Filipino-American actor

Van Ferro (born 1987) is a Filipino-American film, television, stage and voiceover actor. He is the first actor of Filipino descent to win BroadwayWorld acting awards in Chicago in 2021 for his work in Chicago theater for that calendar year, as well as the first actor in Chicago to win two acting BroadwayWorld awards in the same theater season in 2021. He is also the first actor in Chicago to win back-to-back BroadwayWorld Awards in 2022 and made a three-peat in 2023, making him the actor of Filipino descent with the most BroadwayWorld Awards for acting outside of the Philippines.
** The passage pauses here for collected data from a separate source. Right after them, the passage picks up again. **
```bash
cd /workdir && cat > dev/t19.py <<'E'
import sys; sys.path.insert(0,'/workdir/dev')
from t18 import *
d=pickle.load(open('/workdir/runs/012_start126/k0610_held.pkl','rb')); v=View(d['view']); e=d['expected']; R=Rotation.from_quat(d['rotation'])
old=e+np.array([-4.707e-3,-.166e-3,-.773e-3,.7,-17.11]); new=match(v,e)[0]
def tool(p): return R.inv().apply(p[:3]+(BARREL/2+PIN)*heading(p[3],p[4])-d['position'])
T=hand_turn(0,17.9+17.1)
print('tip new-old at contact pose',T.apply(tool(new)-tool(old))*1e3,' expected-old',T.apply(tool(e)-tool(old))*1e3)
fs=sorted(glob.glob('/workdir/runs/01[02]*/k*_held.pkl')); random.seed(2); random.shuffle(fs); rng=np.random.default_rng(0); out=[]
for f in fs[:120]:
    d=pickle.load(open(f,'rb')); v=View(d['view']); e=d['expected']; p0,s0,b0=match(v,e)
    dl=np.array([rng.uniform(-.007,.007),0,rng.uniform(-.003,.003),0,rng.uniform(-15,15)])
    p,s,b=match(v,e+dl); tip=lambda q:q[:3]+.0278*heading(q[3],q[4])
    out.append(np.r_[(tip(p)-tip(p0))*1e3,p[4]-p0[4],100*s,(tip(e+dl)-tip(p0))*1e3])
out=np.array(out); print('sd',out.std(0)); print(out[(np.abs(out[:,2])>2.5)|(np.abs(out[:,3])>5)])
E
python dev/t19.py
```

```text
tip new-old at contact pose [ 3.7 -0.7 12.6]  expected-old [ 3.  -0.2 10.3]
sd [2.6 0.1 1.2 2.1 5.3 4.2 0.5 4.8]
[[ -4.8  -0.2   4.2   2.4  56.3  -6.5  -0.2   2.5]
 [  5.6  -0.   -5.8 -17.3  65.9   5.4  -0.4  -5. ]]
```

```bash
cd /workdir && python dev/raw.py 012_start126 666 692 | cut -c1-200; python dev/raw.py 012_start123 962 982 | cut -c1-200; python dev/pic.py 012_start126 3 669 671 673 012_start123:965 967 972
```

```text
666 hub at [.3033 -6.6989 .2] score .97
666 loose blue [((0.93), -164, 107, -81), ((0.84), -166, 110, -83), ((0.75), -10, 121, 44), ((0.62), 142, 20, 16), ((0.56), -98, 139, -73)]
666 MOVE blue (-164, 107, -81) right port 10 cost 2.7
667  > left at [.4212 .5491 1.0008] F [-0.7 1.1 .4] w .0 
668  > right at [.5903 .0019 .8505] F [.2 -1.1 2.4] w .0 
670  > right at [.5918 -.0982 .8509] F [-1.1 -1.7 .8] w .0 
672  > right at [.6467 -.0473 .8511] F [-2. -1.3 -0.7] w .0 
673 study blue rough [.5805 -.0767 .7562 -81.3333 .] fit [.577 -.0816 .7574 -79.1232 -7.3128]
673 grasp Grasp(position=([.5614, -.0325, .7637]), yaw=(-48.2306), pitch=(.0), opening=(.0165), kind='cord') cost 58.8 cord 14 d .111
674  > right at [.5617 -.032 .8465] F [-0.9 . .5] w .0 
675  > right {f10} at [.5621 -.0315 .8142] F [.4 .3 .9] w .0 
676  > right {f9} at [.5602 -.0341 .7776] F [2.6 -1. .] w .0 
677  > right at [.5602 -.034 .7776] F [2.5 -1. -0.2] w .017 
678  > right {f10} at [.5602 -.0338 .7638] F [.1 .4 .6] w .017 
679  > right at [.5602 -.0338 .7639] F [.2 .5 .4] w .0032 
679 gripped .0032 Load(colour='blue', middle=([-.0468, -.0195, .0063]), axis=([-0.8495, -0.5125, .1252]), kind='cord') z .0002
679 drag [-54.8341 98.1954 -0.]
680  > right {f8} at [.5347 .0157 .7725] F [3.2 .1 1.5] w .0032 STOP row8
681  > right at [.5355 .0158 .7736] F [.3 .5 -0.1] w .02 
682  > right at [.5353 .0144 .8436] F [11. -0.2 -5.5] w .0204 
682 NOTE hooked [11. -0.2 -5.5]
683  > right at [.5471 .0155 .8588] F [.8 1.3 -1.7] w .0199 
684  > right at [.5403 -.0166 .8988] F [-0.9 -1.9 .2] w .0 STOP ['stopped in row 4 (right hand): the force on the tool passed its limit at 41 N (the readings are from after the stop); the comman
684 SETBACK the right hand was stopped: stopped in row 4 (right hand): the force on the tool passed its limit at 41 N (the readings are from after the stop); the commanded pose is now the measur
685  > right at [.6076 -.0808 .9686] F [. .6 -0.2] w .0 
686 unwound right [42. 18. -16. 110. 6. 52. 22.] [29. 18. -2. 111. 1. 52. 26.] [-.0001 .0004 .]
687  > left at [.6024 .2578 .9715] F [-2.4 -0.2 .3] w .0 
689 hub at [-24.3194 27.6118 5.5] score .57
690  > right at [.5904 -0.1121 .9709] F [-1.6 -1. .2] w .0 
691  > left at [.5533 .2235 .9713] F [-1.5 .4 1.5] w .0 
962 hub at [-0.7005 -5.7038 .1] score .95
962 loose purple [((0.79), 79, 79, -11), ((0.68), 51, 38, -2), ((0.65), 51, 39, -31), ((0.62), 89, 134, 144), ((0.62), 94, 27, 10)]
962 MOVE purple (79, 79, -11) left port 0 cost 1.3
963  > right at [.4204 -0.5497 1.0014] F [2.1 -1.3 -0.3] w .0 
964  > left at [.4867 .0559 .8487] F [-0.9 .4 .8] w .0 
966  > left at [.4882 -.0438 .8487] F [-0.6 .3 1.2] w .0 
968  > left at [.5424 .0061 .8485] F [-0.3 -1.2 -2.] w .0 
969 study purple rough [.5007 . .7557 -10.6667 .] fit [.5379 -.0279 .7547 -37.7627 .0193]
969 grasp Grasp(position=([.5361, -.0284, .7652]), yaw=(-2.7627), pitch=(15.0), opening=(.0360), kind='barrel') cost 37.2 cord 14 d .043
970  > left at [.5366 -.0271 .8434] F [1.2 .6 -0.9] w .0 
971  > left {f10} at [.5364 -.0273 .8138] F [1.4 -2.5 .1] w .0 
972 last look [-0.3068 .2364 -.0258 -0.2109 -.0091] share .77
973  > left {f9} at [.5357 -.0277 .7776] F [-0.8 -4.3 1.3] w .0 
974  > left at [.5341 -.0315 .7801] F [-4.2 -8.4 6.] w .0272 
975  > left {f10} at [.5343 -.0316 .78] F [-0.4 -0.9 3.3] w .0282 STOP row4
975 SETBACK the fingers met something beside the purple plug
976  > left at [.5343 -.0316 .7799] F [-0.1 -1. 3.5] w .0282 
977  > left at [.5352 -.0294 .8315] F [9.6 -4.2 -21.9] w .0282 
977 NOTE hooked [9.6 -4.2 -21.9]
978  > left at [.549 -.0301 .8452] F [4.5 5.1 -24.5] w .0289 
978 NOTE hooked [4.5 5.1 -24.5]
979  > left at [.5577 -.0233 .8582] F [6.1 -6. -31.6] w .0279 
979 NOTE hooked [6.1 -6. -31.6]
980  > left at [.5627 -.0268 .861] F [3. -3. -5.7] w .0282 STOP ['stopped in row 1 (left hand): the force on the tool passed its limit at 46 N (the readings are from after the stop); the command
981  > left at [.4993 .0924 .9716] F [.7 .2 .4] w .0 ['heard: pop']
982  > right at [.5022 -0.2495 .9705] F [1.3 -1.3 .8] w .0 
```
He has also appeared in television, most notably as a nurse in Chicago Med.

== Personal life ==
Ferro was born in Baguio, Philippines and originally dreamt of a career as a diplomat working for the U.S. Embassy in Manila. When he was a sophomore in high school, after watching Gone with the Wind (film), he decided to pursue a career as an actor in the United States. Ferro worked his way to community theater companies in the Chicago area such as Oak Lawn Park District and Munroe Park Theater Guild (MPTG), as well as numerous student films. He starred as Prof Friedrich Bhaer in Little Women, Jesus Costazuela in The Odd Couple (Female Version) for MPTG. He also appeared in Daniel Cooper's Bigger and Better Things (2011), winner of the Best Short Film award at the Maryland International Film Festival, and Michael Dooley's Furnished (2011), to name a few film projects. He decided to go professional as an actor in 2018.

Ferro was naturalized as a United States citizen in 2022. He reacquired his Filipino citizenship in 2023.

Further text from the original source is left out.